Reader grew up in Chicago’s tough Englewood neighborhood, with a married mom and dad always present. “Rules was rules,” she says. The focus: education, employment, careers. No teen motherhood. More recently though, Reader has seen the city’s black children too often exposed to drug use early by their own parents. The kids soon progress to dealing, then juvenile detention, county jail, and state prison. She sees no turnaround in sight for Chicago’s crime-ridden ghost neighborhoods.

“People are so high they’re walking around like zombies,” she says. “Everything is closed down. There’s no restaurants, no grocery stores. You mostly just see liquor stores and convenience stores. Even the buildings they’re trying to rehab, people are going in and stealing all the material off the buildings. Englewood looks terrible. No grass anywhere, no trees anywhere, no happy kids playing.” In contrast, she says, “they tore down all the projects on the West Side and rebuilt—and not to be funny, but white people have moved in, keeping it clean, keeping it up to par.”

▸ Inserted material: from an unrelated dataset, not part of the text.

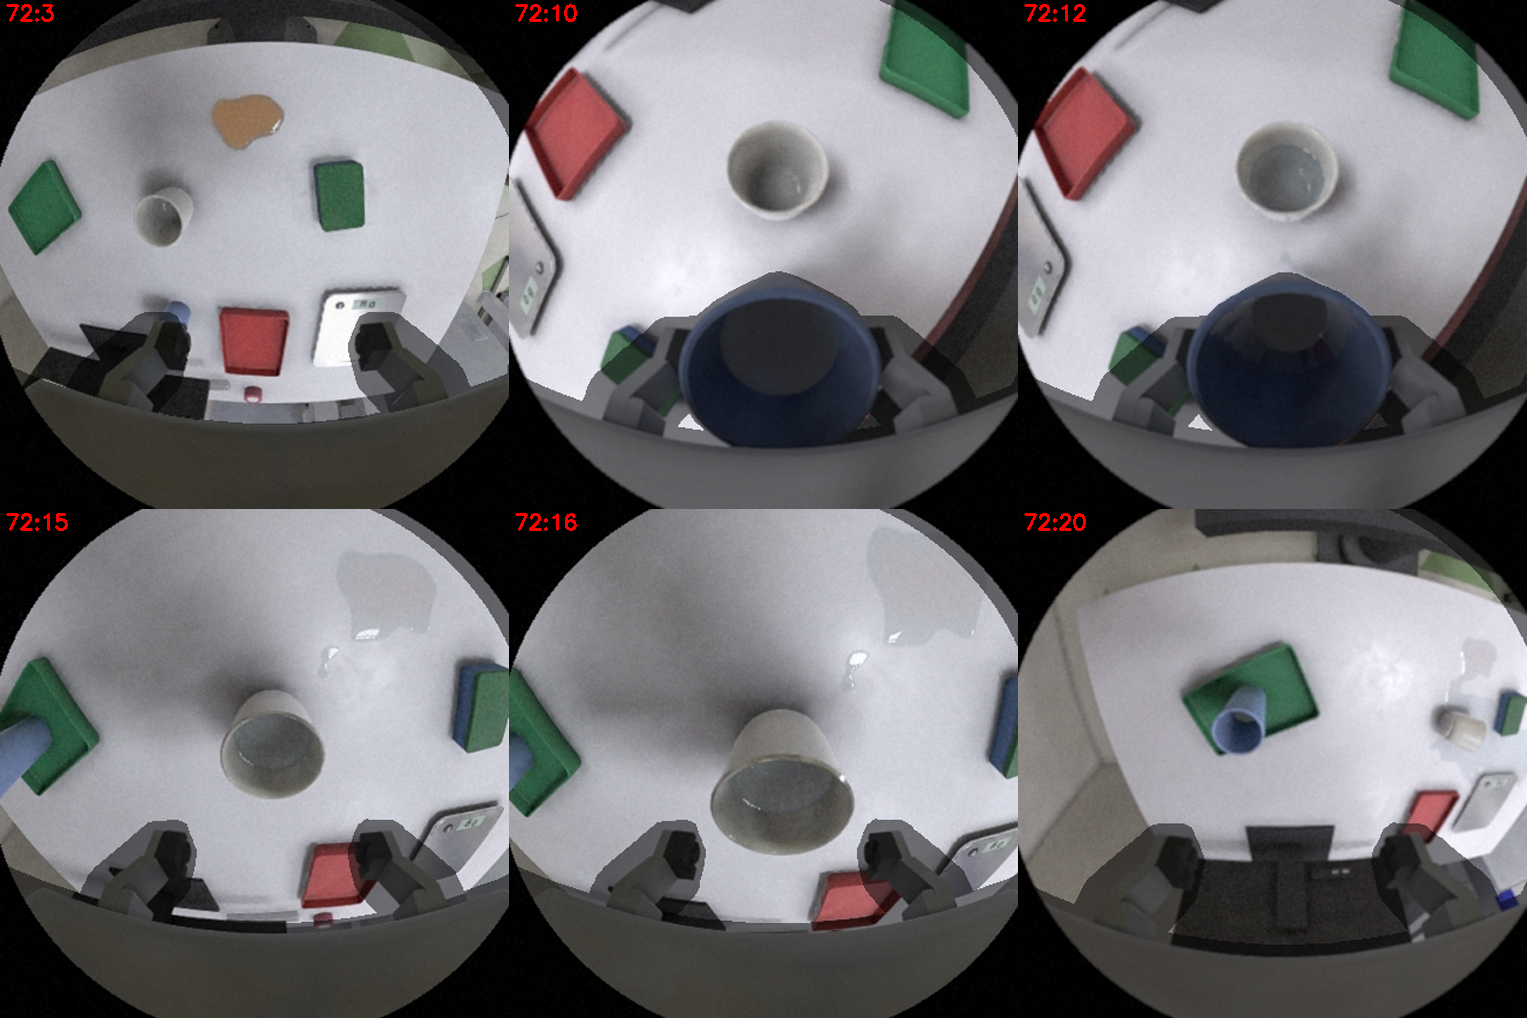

The ways out are few, Reader says. “Everybody’s going South. Houston, Atlanta, Mississippi, Louisiana, Arizona—where it’s cheaper and safer.” Yet many can’t or won’t leave.

In Saul Bellow’s 1982 Chicago novel The Dean’s December, protagonist Albert Corde, a South Side university dean and journalist, confronts the hollowness of language that rationalizes sociopathic behavior. Corde notes, “Nobody actually said, ‘an evil has been done.’ A tender liberal society has to find soft ways to institutionalize harshness and smooth it over compatibly with progress and buoyancy. . . . These times we live in give us foolish thoughts to think, dead categories of intellect and words that get us nowhere.”

Forty years hence, Chicago—with an assist from progressives in Springfield and City Hall—is still engaged in that dishonest rhetorical project. It’s not likely that things will change until more people become more willing to speak plainly about what is happening to their city.